GERD’s predicted 6,000MW of hydroelectricity generated by the abundant waters of Ethiopia’s Blue Nile could guarantee the country’s energy security, many say.

Major Chinese infrastructure projects elsewhere in Africa include the likes of the Anhui Foreign Economic Construction Company’s more than $100m expansion of Maputo International Airport northwest of the center of Maputo, the largest city and capital of Mozambique. China is also funding a $700m new airport for Khartoum in Sudan – among others around the continent.

And don’t forget Djibouti, receiving more than $12 billion of investment from Beijing for new ports and airports rising from the sands, and what is being touted as the biggest and most dynamic free trade zone in Africa being developed over the next 10 years.

Chinese investment bulldozer

But the narrative of China dominating investment in Africa oversimplifies the reality, according to some – the EU is still the continent’s largest investor.
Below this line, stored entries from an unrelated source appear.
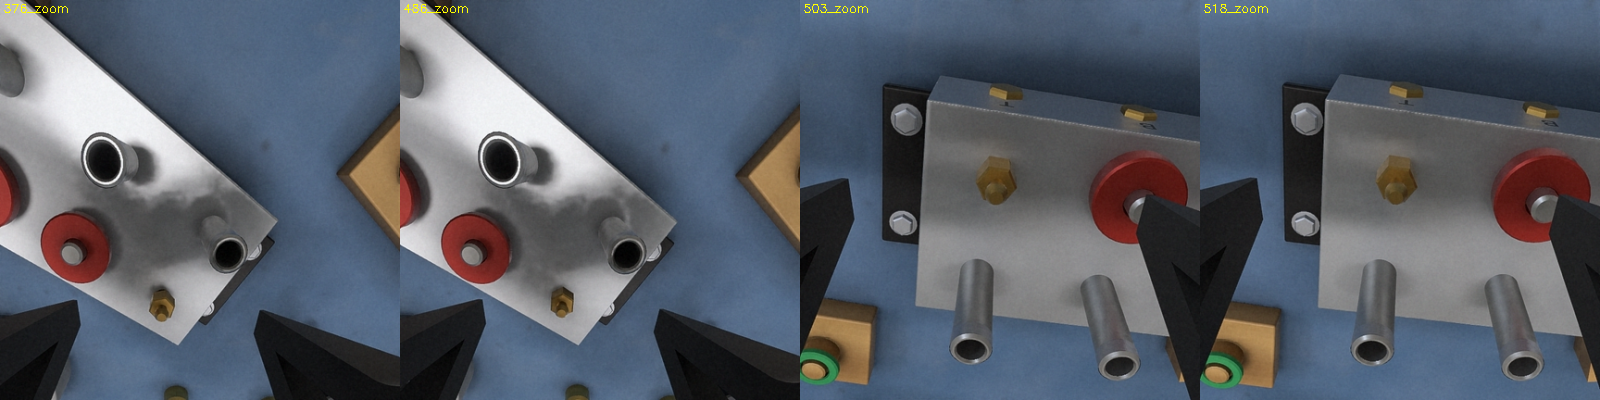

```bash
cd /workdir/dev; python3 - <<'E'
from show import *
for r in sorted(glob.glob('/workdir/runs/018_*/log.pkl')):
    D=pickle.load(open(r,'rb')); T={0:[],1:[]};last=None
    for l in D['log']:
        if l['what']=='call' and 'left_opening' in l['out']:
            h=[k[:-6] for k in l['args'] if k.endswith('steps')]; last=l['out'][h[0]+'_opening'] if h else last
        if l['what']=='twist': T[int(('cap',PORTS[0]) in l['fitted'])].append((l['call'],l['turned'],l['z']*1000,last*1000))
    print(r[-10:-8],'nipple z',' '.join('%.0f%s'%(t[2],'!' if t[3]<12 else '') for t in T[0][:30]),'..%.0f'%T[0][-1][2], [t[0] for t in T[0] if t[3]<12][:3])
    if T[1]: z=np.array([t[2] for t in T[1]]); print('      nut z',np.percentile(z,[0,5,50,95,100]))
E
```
“European companies and banks have also been doing infrastructure – there are British, French, German and Portuguese companies involved in building things across Africa,” says Deborah Bräutigam, director of the China Africa Research Initiative at Johns Hopkins University in the U.S. “So they’ve gotten the head start, it’s the Chinese who have been catching up.”

Perhaps. Either way, the Chinese certainly aren’t going about it half-heartedly. Recently China grabbed headlines by beginning construction in Djibouti of its firstever overseas military base, a means of force projection to help secure those billions of dollars of investment throughout East Africa and beyond.

But there are limits to the appeal of African countries like Ethiopia. Although Huajian stands as an apparently conspicuous success story, the bureaucratic complexity of Ethiopia makes it difficult for other companies to follow its lead. Ethiopia is ranked 146 out of 189 economies by the 2016 World Bank Group’s Ease of Doing Business survey. And true manufacturing success for Huajian will depend on trade volumes increasing, not helped by Ethiopia’s lack of membership of the World Trade Organisation. Hence, despite China’s apparent commitment to Ethiopia and Africa, neither should be taken for granted.

“The challenge for Africa is to remain an appealing place for China to lend and invest considering the launch of the One Belt, One Road initiative, which aims to direct the lion’s share of state-backed lending and investment resources toward connecting Asia and Europe,” Kai says. “Africa could become a low priority.”